2 May 2009 19:25
Turning emacs mini-buffer window into a strut
This is my first appearance in the xmonad community. Those tracking awesome may recognize this post as similar to one I posted earlier on that mailing list. Some backstory As a longtime C++ programmer I had assumed that awesome's imperative codebase (C++ and Lua) would present a gentler learning curve. I made some initial progress but ultimately found awesome still too immature and undocumented to give me confidence of achieving my various goals (of which possibly more in a subsequent posting). On switching to xmonad the greater maturity, generally good documentation, abundance of contributed modules and availablity of example configurations helped me greatly. The only thing I miss from awesome is its somewhat snappier performance. My guess would be that that has nothing to do with choice of implementation or scripting language, but rather with the fact that awesome is built on xcb while xmonad is built on classic xlib.

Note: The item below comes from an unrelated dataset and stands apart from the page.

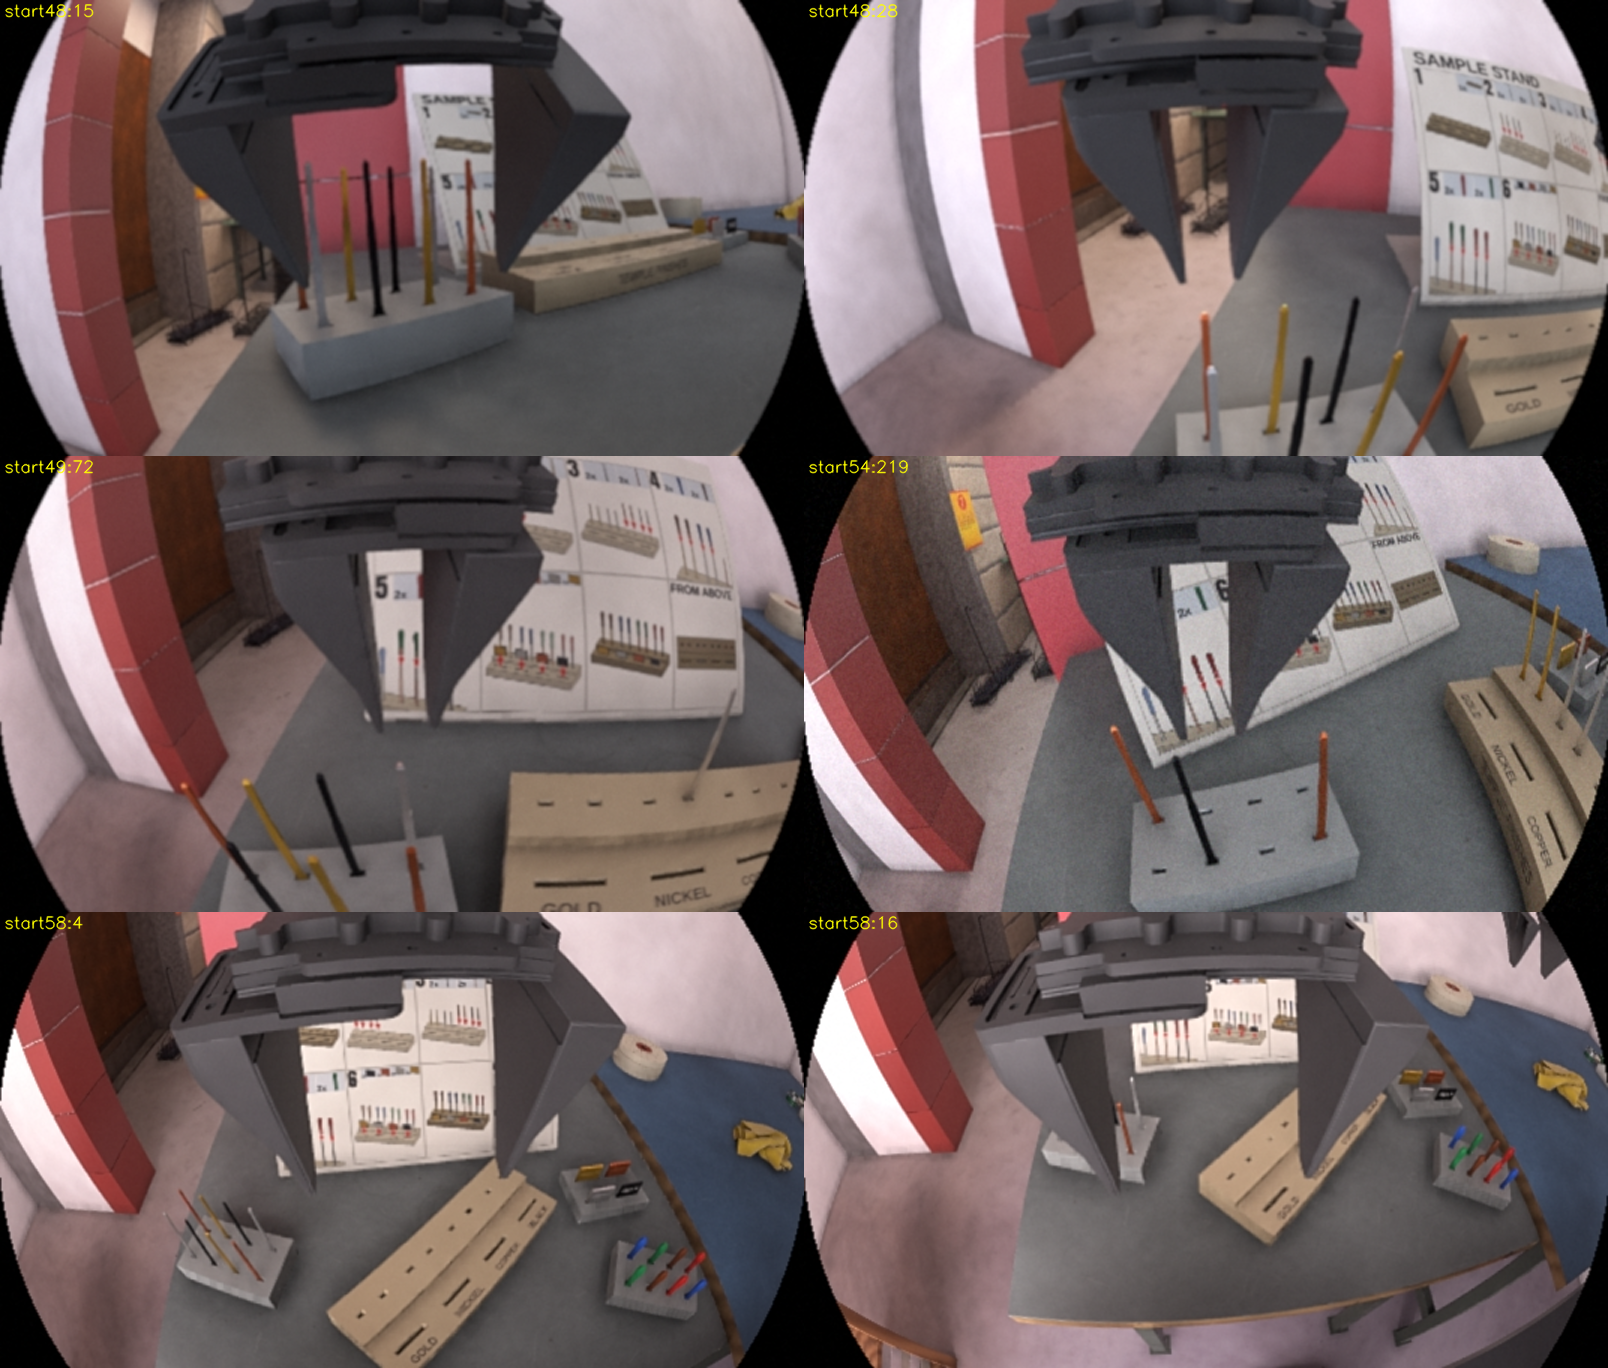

My current challenge Years ago I loved Apollo workstations' DM (Display Manager). Ever since becoming an emacs user I have dreamed of recreating that environment. The emergence of robust tiling window managers and the example of Drew Adams' OneOnOne package (http://www.emacswiki.org/emacs/OneOnOneEmacs) leads me to believe that after a couple decades the dream may now be close to realization. For reference my environment is Ubuntu Jaunty, Gnome with a single top panel on a 1920x1200 screen. Under Gnome/Metacity I have(Continue reading)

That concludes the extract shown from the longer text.